Critical minimum water flux for alumina particle with diameter of 5 mm.
Figure 19 shows the critical minimum water fluxes j L,min for (a) d = 3 mm and (b) d = 5 mm. The experimental conditions were Cratio = 0, D = 18 mm, and a water temperature of 15°C. The critical fluxes decrease with increasing frequency. According to the experimental results in Figures 9(c) and 9(d), the chance of particles passing in the center region is higher for a larger frequency, because the reverse flow occurs more frequently. Since the liquid velocity is large in the center region and small in the vicinity of the pipe wall, the critical minimum water flux becomes small with increasing frequency of pulsation.
Critical minimum water fluxes under various pulsating flow conditions.

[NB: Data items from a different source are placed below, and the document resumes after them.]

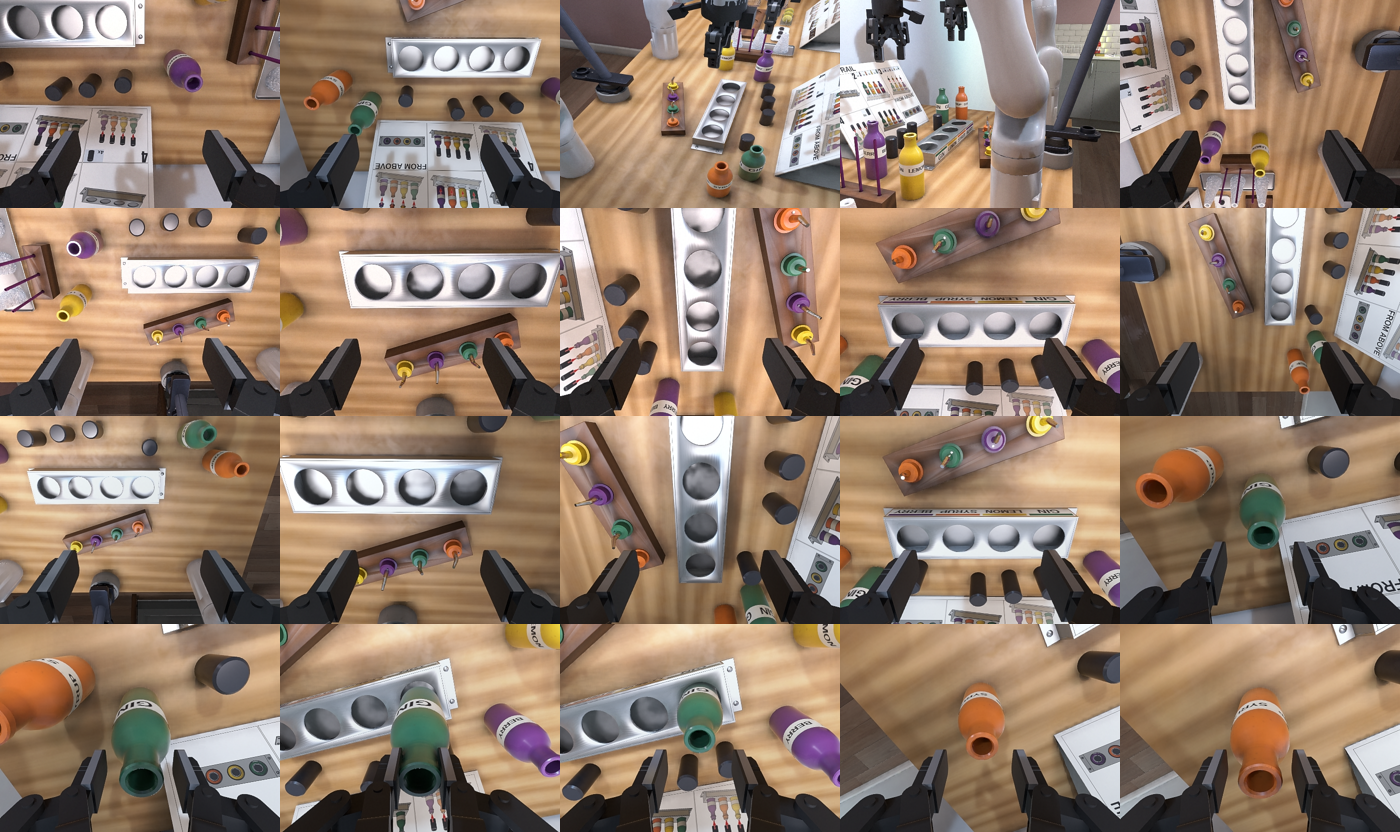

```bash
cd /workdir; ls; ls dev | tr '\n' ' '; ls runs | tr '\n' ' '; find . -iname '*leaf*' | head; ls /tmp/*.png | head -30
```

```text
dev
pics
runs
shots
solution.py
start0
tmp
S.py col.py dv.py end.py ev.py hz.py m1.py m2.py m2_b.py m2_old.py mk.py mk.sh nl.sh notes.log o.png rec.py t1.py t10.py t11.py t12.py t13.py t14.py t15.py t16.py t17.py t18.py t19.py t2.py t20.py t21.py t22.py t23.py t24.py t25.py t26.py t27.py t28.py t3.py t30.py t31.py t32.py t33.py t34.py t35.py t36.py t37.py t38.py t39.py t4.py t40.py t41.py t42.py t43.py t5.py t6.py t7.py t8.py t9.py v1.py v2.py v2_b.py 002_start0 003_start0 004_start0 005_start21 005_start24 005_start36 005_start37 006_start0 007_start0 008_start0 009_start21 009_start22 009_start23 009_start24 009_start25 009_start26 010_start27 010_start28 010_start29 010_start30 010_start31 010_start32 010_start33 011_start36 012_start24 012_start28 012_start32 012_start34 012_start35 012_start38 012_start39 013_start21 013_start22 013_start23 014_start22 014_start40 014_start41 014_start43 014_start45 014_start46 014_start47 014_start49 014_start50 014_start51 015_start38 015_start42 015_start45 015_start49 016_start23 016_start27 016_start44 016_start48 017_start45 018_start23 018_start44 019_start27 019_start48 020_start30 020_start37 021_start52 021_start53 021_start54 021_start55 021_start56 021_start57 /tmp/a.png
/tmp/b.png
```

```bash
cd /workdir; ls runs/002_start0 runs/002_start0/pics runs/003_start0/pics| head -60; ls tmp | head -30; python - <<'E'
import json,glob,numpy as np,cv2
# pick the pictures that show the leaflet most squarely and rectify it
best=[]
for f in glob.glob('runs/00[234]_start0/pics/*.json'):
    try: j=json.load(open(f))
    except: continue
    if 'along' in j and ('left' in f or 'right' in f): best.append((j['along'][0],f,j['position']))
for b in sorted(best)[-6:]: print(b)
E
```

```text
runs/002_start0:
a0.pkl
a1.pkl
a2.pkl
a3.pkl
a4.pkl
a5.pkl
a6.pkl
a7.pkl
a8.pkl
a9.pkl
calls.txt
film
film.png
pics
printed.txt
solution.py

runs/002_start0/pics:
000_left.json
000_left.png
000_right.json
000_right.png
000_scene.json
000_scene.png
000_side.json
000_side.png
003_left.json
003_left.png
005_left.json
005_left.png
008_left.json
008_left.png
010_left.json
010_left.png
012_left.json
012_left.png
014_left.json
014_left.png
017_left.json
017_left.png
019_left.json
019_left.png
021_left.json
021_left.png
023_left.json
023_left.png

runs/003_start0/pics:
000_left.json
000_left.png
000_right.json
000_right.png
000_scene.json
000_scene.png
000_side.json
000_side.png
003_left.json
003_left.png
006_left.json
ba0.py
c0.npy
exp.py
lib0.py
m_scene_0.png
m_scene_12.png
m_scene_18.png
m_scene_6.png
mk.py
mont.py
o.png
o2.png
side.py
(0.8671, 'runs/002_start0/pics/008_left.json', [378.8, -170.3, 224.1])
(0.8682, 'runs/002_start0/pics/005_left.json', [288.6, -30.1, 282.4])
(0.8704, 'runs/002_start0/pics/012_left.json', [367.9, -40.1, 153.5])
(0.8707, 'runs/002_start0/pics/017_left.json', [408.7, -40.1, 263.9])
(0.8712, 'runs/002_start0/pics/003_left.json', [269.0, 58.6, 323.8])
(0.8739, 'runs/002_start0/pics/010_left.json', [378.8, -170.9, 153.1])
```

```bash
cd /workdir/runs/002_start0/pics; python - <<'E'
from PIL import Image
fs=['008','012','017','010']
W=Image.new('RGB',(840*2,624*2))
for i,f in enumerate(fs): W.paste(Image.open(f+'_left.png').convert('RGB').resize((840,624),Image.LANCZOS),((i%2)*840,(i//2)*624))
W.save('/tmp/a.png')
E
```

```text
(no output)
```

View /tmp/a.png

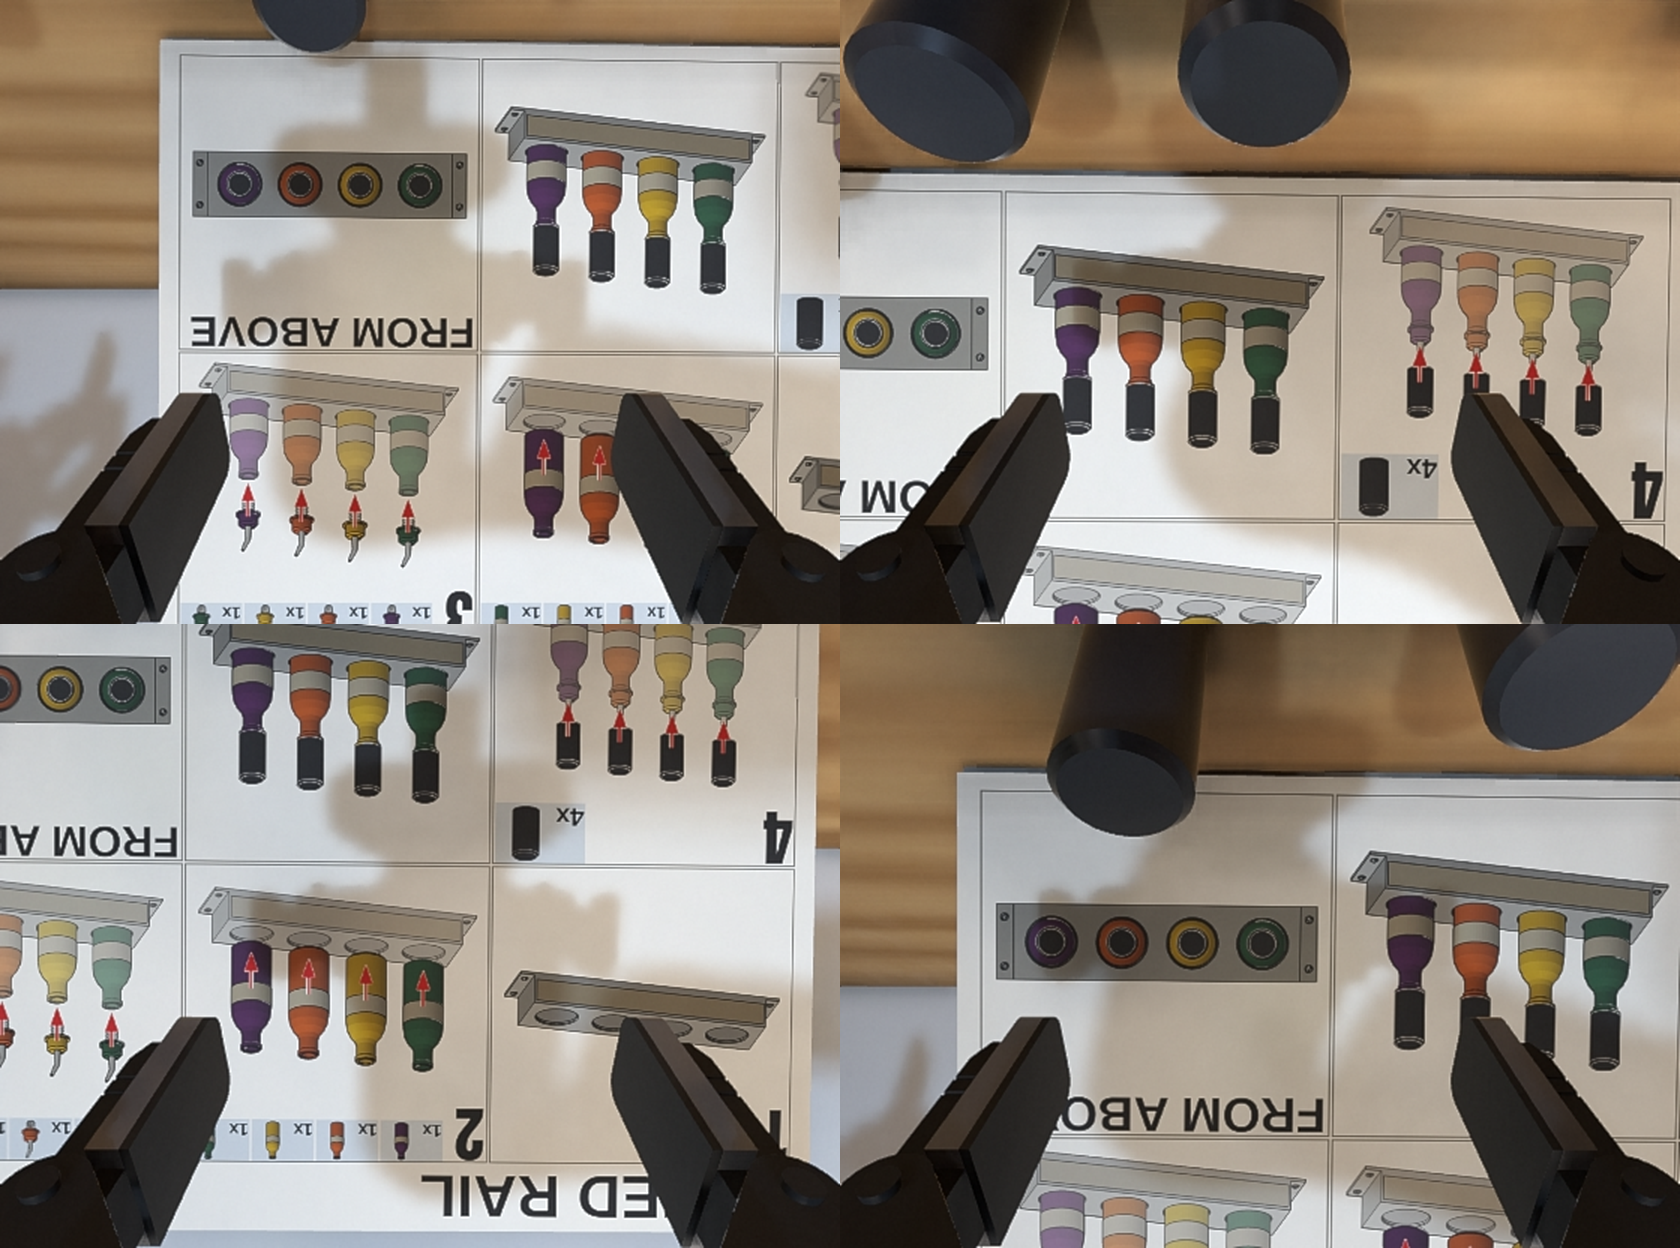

The critical fluxes also decrease with increases in the V values. This can be explained using the results of the numerical simulations. Figure 20 shows a comparison of the time variation of the axial velocity distribution in the radial direction near the outlet of the pipe. The flow conditions are (V, F, Cratio,j L ) = (1.0, 3.33 Hz, 0, 0.52 m/s) and (0.15, 3.33 Hz, 0, 0.52 m/s). The reverse flow occurs for a longer period for a larger V value. The peak velocity of the reverse flow is also larger. Thus, the radially inward drag force acts on a particle near the pipe wall more appreciably for a larger V value, and the chance of particles being located in the center increases. The experimental data in Figures 9(a) and 9(b) are consistent with this explanation. Consequently, the critical minimum water flux becomes small with increasing V.

Effect of V value on calculated velocity profile for F = 3.33 Hz, Cratio = 0.0, and j L = 0.52 m/s.
6. Conclusions
The transport characteristics of single solid particles in pulsating pipe flows were investigated. The three-dimensional particle motion was observed using two digital video cameras. Further, two types of numerical simulations were carried out. The main results are summarized below.
The particle is lifted upward along the pipe wall in steady upward flows because of the vertical velocity profile of the liquid in the radial direction. In pulsating upward flows, the particle moves upward with an up-and-down motion. The particle was located near the pipe wall and then near the center axis, because of the occurrence of reverse flow near the pipe wall.
The numerical simulations revealed that the liquid velocity profile is almost flat near the center axis in the pulsating pipe flows at small Cratio. In such a case, the one-dimensional simulations carried out for tracking the particle motion are valid. With increasing Cratio and V values, the liquid mean velocity profile approaches the steady-state distribution.
The critical minimum flux for transporting single particles depends on the pulsating pattern. Under the present experimental conditions, the critical fluxes decrease with decreases in Cratio, with increases in F, and with increases in V.